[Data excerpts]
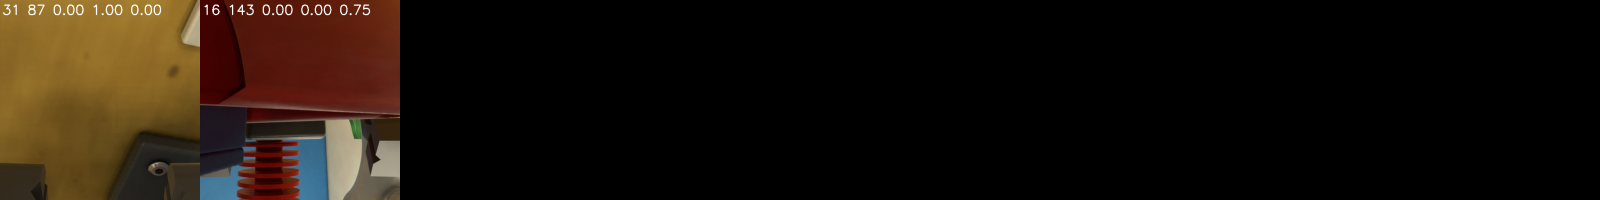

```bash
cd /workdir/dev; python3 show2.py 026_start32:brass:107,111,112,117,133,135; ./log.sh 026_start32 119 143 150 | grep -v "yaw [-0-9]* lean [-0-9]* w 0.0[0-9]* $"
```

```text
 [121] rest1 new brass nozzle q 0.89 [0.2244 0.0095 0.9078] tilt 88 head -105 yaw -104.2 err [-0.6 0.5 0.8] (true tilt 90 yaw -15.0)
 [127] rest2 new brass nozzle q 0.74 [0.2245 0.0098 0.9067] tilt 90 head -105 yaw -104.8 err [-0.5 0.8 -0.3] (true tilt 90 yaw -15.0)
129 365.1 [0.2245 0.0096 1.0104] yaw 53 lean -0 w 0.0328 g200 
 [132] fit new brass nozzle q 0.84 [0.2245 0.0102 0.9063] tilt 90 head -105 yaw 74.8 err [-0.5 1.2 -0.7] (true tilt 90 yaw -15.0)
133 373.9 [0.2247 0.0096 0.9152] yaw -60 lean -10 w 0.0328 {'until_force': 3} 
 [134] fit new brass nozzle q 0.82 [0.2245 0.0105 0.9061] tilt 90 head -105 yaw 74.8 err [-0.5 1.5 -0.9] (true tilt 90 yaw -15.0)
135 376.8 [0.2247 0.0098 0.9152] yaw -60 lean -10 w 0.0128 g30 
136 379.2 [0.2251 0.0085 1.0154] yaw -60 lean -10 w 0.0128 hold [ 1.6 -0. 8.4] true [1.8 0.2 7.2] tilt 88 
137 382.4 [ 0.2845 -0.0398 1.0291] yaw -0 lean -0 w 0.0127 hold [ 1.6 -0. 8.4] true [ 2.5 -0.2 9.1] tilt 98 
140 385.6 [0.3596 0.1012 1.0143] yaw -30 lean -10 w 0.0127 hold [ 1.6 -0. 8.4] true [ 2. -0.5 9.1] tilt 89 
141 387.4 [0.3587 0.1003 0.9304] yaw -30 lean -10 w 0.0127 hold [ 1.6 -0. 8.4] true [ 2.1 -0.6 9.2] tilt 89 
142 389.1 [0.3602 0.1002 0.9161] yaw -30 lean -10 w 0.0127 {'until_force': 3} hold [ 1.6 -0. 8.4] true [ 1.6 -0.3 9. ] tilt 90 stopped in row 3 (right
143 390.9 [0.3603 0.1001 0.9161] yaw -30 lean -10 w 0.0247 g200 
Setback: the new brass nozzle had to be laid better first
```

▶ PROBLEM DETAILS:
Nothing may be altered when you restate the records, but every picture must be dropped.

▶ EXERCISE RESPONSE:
```bash
cd /workdir/dev; python3 show2.py 026_start32:brass:107,111,112,117,133,135; ./log.sh 026_start32 119 143 150 | grep -v "yaw [-0-9]* lean [-0-9]* w 0.0[0-9]* $"
```

```text
 [121] rest1 new brass nozzle q 0.89 [0.2244 0.0095 0.9078] tilt 88 head -105 yaw -104.2 err [-0.6 0.5 0.8] (true tilt 90 yaw -15.0)
 [127] rest2 new brass nozzle q 0.74 [0.2245 0.0098 0.9067] tilt 90 head -105 yaw -104.8 err [-0.5 0.8 -0.3] (true tilt 90 yaw -15.0)
129 365.1 [0.2245 0.0096 1.0104] yaw 53 lean -0 w 0.0328 g200 
 [132] fit new brass nozzle q 0.84 [0.2245 0.0102 0.9063] tilt 90 head -105 yaw 74.8 err [-0.5 1.2 -0.7] (true tilt 90 yaw -15.0)
133 373.9 [0.2247 0.0096 0.9152] yaw -60 lean -10 w 0.0328 {'until_force': 3} 
 [134] fit new brass nozzle q 0.82 [0.2245 0.0105 0.9061] tilt 90 head -105 yaw 74.8 err [-0.5 1.5 -0.9] (true tilt 90 yaw -15.0)
135 376.8 [0.2247 0.0098 0.9152] yaw -60 lean -10 w 0.0128 g30 
136 379.2 [0.2251 0.0085 1.0154] yaw -60 lean -10 w 0.0128 hold [ 1.6 -0. 8.4] true [1.8 0.2 7.2] tilt 88 
137 382.4 [ 0.2845 -0.0398 1.0291] yaw -0 lean -0 w 0.0127 hold [ 1.6 -0. 8.4] true [ 2.5 -0.2 9.1] tilt 98 
140 385.6 [0.3596 0.1012 1.0143] yaw -30 lean -10 w 0.0127 hold [ 1.6 -0. 8.4] true [ 2. -0.5 9.1] tilt 89 
141 387.4 [0.3587 0.1003 0.9304] yaw -30 lean -10 w 0.0127 hold [ 1.6 -0. 8.4] true [ 2.1 -0.6 9.2] tilt 89 
142 389.1 [0.3602 0.1002 0.9161] yaw -30 lean -10 w 0.0127 {'until_force': 3} hold [ 1.6 -0. 8.4] true [ 1.6 -0.3 9. ] tilt 90 stopped in row 3 (right
143 390.9 [0.3603 0.1001 0.9161] yaw -30 lean -10 w 0.0247 g200 
Setback: the new brass nozzle had to be laid better first
```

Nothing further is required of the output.